Dayvia Nelson, marketing manager at Cloudworks, a provider of virtual desktop software, is an iCloud fan. "I started out as a Mobile.Me customer, and it had become a little difficult to constantly sync information from the iPhone to the laptop," she says. "And with the iPad, it's even more cumbersome having to plug it in and having it sync. Now it happens automatically, and pushes automatically to the other devices."

But when it comes to business apps, Nelson uses her own company's tools to access corporate documents via a virtual desktop. She can use QuickBooks, Microsoft Office, PowerPoint, and Excel, and the data is kept in the Cloudworks cloud, logically segregated from other companies' data. Cloudworks has enterprise-grade security - including SAS 70, PCI and Sarbanes-Oxley compliance. One customer uses it for medical documents that require HIPAA compliance, she adds, and the data center has gone through that audit process as well.

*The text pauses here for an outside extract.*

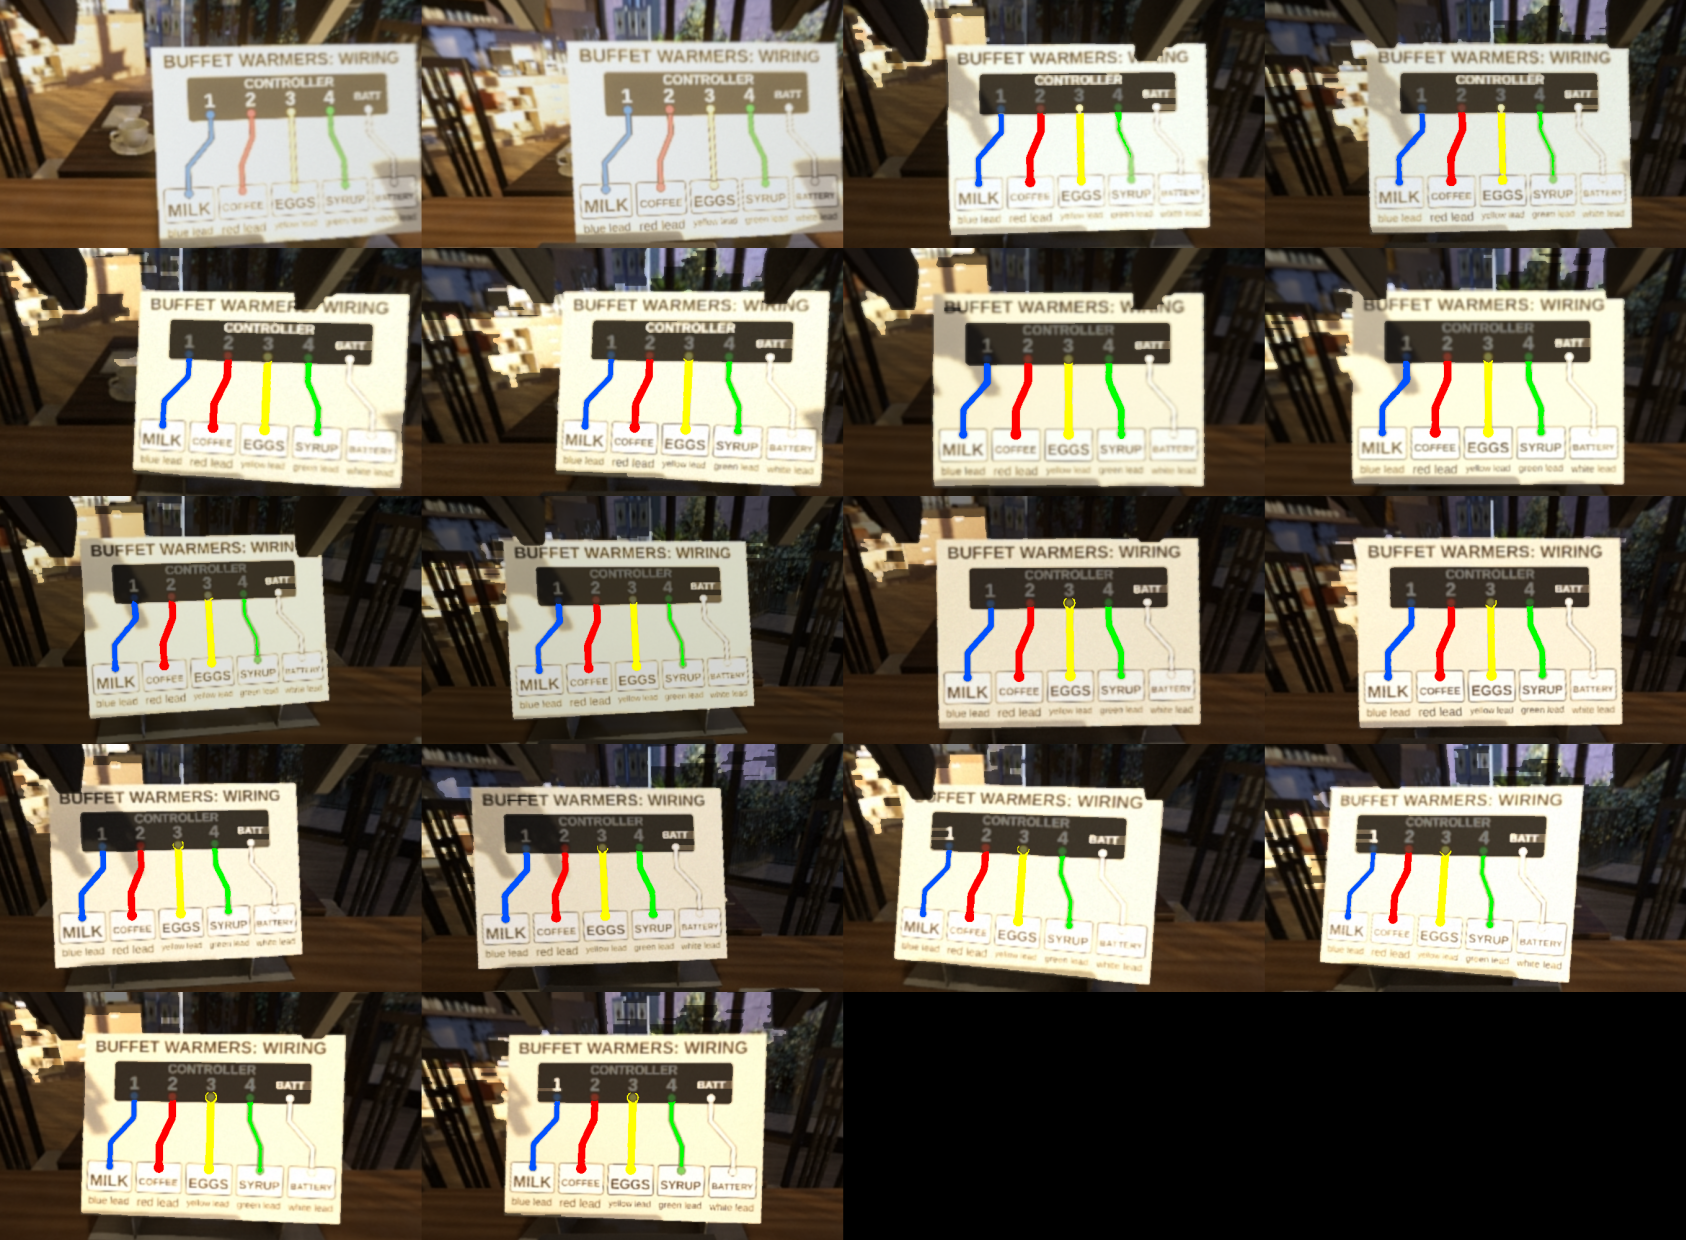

Corporate data or documents are never stored on the mobile device, she says. "All the information is stored in our environment. If a person is terminated, they disable the account."

As a result, when her iPhone or iPad is backed up to the iCloud, only personal files are touched.

Other vendors that provide security and management for iOS devices include MobileIron, RhoLogic, Good Technology and BoxTone.